Plus préoccupante, quand on voit obligatoirement les gens en visite comme le médecin du travail, est la position militante, la revendication à ne pas soigner. On ne peut pas tout faire ! On vocifère, on fait payer à son patient l’imperfection de sa situation. Danger ! On échafaude parfois des théories fumeuses pour faire tenir des principes qui se cassent la gueule et ne résistent pas à l’épreuve de la réalité.

Il a été vraiment utile un temps, de dénoncer l’absence de contenu pertinent de la visite de médecine du travail : de la médecine du travail squelettique (« ça va ? –Bonjour. – Au revoir ! »), à la médecine du travail normative : « Il faut maigrir, arrêter de boire, arrêter les sucres, arrêter les graisses, arrêter de fumer, et faire du sport ! » Mais qui a décidé un jour qu’il serait souhaitable que le médecin du travail réprime son envie de soigner ?
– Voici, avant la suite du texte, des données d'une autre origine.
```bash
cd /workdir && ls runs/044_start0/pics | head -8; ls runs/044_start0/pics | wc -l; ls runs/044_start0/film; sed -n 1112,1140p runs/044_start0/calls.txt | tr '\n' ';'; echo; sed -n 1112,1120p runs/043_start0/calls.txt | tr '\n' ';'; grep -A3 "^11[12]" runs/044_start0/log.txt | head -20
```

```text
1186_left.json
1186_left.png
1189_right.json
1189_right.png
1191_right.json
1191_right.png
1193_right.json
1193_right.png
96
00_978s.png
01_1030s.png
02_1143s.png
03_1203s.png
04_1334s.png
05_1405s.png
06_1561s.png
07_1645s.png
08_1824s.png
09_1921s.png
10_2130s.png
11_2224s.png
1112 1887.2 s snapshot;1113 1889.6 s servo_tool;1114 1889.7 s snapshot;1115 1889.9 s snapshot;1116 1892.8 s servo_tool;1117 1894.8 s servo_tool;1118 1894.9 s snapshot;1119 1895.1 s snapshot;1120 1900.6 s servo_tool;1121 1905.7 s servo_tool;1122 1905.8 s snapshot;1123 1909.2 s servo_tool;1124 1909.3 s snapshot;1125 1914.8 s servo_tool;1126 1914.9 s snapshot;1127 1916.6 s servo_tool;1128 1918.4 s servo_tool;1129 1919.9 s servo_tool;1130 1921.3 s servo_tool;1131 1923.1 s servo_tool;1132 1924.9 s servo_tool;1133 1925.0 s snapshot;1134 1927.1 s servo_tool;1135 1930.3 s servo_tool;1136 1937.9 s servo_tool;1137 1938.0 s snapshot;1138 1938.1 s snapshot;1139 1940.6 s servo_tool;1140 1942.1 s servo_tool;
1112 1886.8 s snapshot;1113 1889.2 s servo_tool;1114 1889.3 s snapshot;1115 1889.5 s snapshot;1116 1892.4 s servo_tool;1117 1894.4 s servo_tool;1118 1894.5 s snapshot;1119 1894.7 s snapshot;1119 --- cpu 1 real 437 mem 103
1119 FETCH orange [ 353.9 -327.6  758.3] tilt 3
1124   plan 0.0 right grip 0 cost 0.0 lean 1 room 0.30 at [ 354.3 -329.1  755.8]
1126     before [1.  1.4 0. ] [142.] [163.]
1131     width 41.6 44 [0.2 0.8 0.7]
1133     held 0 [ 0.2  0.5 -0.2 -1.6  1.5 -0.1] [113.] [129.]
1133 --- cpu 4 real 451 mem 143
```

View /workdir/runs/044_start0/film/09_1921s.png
L’envie de soigner, lorsqu’elle existe en filigrane et ne dit pas son nom, n’est qu’un bienfait en médecine du travail. Elle nous pousse constamment à coopérer avec nos collègues médecins traitants dans une représentation ouverte du soin où le patient-salarié est l’acteur principal que l’on se doit d’éclairer et qui choisit celui qui va le traiter. Il faut arrêter avec la soi-disant déontologie qui réduit le patient à un trophée de chasse réservé à un médecin attitré. La visite de médecine du travail est parfois l’occasion d’éduquer un patient, lui apprendre à être difficile tout en étant fidèle, ne pas accepter n’importe quel soin, être exigeant tout en étant compréhensif vis-à-vis de son médecin traitant. Chercher le résultat, le dialogue, l’engagement chez son thérapeute, c’est être acteur de sa santé, c’est se dépêtrer en même temps de ses problématiques de domination et soumission au sein du travail. Il n’y a pas de champ qui ne mérite d’être labouré. Les sujets abordés pendant l’entretien avec le médecin du travail n’ont pas de limites. Car toute la vie personnelle résonne avec le travail et tout l’engagement dans le travail retentit sur la vie personnelle, sur le corps. En adressant le patient, « notre » salarié, vers son médecin traitant ou un autre médecin spécialiste dans une stratégie expliquée où il se montre partie prenante, le médecin du travail exprime son désir de soigner, son souhait que la personne aille mieux. La situation de travail est un décor particulier. L’absence de prescription, libère les autres formes de soin comme la parole.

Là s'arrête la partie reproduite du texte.